Oleh karena itu, tak ada alasan lagi untuk terus mempertahankan sistem yang justru melemahkan hak politik warga. Semua pemangku kepentingan (stakeholders) untuk memastikan bahwa sistem noken tidak lagi diberlakukan mulai sejak Pemilu dan Pilkada 5 Tahun mendatang.

Hak konstitusional

Demokrasi tidak boleh dikorbankan atas nama tradisi yang tidak lagi relevan dengan semangat zaman. Tradisi yang tidak menjamin hak dasar warga, khususnya hak politik, seharusnya tidak terus dilestarikan dalam sistem politik modern. Kita harus mampu membedakan mana tradisi yang memperkuat nilai-nilai demokrasi, dan mana yang justru melemahkan partisipasi rakyat.

Jika pemerintah sungguh mengedepankan demokrasi Pancasila, maka demokrasi tersebut haruslah adil dan merata diterapkan kepada semua warga negara, tanpa kecuali. Tidak ada alasan untuk membiarkan diskriminasi terselubung atas nama adat terhadap warga Papua.
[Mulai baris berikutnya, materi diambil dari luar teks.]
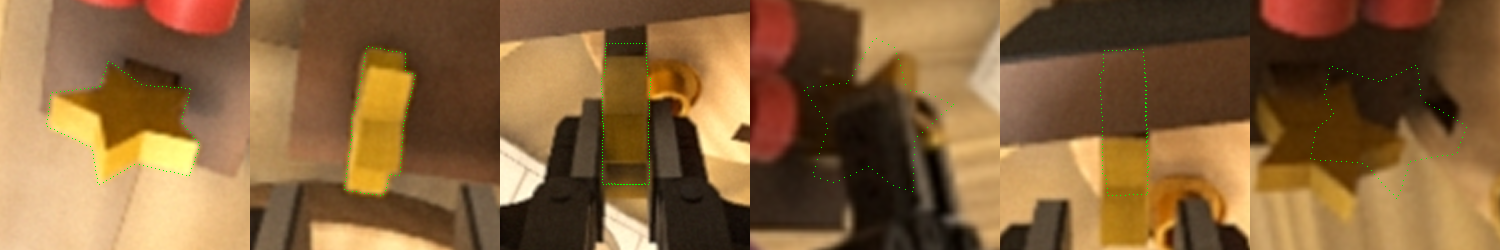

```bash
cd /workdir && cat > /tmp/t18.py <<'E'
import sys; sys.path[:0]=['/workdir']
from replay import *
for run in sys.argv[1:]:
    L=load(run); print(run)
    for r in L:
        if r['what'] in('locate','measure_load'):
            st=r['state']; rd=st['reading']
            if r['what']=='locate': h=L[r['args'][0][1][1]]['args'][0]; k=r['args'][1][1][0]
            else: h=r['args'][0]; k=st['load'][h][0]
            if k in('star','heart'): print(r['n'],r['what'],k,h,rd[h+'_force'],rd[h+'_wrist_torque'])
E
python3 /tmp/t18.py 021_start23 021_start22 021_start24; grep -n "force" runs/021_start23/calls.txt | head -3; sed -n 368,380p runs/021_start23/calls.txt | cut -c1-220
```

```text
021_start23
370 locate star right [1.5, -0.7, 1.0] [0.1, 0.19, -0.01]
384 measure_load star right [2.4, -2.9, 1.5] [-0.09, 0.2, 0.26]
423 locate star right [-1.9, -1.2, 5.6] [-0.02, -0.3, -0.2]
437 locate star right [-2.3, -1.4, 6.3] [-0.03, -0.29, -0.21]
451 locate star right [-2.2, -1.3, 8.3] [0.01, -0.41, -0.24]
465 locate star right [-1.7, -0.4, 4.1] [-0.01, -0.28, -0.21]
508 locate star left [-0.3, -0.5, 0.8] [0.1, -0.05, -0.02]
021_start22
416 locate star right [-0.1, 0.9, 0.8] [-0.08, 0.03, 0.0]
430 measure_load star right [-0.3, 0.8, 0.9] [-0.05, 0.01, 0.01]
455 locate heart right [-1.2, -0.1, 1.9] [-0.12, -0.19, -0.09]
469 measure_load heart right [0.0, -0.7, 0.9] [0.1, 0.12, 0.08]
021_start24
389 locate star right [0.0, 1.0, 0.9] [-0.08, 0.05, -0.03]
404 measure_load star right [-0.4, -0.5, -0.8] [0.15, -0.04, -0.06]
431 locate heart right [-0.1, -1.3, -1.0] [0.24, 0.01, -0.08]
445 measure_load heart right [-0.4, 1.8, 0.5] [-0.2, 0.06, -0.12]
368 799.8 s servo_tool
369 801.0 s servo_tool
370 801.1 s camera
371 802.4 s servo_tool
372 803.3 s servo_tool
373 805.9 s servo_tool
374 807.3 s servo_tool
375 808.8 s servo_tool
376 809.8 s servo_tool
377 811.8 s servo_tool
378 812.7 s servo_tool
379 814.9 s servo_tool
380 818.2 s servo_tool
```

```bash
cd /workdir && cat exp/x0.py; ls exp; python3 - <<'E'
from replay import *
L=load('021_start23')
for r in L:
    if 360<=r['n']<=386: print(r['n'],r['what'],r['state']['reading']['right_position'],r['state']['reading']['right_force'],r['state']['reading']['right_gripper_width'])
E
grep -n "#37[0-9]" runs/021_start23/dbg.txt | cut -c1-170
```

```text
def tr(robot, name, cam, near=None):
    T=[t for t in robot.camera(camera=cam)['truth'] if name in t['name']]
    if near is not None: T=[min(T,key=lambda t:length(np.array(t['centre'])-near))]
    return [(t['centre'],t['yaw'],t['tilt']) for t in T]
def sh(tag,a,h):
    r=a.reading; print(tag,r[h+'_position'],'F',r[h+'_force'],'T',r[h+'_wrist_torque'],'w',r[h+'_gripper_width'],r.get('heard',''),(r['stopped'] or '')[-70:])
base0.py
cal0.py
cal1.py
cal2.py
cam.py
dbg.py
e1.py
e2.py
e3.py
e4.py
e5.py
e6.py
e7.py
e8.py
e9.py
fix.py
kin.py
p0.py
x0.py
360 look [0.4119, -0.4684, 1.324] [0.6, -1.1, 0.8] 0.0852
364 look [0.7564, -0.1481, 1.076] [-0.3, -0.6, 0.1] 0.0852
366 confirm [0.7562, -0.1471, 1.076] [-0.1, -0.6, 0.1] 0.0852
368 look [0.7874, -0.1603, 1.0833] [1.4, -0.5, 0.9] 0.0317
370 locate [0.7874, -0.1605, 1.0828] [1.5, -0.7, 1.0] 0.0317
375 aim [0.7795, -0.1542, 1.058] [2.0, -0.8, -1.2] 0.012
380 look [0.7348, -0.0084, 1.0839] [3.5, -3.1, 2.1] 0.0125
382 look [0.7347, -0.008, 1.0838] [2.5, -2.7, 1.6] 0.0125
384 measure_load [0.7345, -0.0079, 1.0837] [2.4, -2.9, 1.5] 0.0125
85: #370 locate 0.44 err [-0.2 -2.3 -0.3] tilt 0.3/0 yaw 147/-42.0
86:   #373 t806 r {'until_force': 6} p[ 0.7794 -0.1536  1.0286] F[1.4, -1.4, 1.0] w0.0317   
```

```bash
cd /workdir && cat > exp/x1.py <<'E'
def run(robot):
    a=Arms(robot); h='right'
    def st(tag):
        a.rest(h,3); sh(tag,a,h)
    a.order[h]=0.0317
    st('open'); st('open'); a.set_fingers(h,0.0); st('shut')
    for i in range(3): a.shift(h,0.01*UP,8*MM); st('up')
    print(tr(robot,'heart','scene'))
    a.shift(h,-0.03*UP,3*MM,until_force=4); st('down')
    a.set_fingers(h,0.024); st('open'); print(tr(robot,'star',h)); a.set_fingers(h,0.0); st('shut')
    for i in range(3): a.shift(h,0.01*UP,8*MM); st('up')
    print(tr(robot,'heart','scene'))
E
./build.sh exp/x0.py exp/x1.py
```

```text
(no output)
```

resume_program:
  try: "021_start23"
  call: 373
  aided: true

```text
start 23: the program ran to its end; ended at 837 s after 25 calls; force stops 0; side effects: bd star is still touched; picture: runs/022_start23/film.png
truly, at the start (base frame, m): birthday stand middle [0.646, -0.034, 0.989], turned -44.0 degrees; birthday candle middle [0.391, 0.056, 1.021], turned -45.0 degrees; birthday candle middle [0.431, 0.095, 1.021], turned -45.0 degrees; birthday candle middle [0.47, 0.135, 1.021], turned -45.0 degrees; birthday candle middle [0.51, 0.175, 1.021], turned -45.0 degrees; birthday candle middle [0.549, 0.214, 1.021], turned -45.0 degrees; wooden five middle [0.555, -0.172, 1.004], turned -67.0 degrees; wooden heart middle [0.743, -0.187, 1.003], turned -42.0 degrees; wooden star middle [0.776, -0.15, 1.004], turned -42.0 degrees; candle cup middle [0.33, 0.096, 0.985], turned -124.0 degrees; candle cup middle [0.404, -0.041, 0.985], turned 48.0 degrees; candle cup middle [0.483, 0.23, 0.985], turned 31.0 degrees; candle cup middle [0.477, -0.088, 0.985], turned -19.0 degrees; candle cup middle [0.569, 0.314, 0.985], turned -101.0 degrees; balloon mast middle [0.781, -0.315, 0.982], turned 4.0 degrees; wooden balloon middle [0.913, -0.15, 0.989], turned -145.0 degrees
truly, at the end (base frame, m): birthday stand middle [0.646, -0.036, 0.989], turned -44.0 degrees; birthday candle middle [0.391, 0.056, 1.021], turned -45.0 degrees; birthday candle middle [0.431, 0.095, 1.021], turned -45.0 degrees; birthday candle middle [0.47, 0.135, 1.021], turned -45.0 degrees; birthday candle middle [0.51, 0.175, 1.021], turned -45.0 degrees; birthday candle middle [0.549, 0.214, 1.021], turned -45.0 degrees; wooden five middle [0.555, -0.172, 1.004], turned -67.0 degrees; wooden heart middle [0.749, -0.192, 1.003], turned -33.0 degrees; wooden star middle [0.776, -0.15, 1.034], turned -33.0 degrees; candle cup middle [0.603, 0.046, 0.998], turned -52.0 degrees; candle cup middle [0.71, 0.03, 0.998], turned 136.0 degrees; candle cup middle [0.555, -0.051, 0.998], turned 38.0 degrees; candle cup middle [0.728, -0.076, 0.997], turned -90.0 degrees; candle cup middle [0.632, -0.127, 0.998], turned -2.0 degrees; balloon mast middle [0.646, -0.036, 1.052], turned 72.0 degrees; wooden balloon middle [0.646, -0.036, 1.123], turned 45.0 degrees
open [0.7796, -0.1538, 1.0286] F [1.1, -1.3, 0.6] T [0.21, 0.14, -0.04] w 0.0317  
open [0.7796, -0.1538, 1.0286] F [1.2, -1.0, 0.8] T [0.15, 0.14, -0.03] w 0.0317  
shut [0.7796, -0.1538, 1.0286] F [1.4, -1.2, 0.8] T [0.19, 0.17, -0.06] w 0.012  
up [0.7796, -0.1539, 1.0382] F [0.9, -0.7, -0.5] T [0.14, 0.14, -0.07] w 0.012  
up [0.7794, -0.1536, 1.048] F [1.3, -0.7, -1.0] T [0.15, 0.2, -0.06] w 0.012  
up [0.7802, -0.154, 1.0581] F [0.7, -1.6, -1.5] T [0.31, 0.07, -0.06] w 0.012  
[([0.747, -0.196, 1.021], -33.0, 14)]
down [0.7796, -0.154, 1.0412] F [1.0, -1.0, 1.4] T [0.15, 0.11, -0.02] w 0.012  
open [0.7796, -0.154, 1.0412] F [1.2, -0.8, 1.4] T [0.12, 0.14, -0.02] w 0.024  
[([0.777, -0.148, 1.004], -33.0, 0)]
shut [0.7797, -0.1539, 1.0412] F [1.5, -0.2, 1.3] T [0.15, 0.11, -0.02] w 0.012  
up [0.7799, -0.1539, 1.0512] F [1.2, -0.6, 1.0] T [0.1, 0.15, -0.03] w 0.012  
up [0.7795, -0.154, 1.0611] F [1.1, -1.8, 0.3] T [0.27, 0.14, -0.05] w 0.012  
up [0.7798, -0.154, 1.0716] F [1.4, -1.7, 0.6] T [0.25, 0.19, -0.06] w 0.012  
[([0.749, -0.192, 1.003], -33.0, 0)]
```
Kini saatnya kita memilih: apakah kita ingin terus mempertahankan sistem yang menghapus suara individu demi stabilitas semu dan atau demi tradisi yang sudah tak sesuai perkembangan zaman, atau berani mengambil langkah maju menuju demokrasi yang lebih partisipatif dan setara. Papua bukan wilayah eksklusif yang tidak mampu menjalankan Pemilu langsung. Warga Papua berhak memilih langsung, sebagaimana warga Indonesia lainnya.

Pemilu dan Pilkada ke depan harus menjadi momentum korektif. Para pihak, baik pemerintah pusat, KPU, DPR dan Mahkamah Konstitusi perlu mengevaluasi ulang dan menghapus sistem noken. Bukan karena kita menolak adat, tetapi karena kita menjunjung tinggi hak politik dan konstitusional setiap warga negara.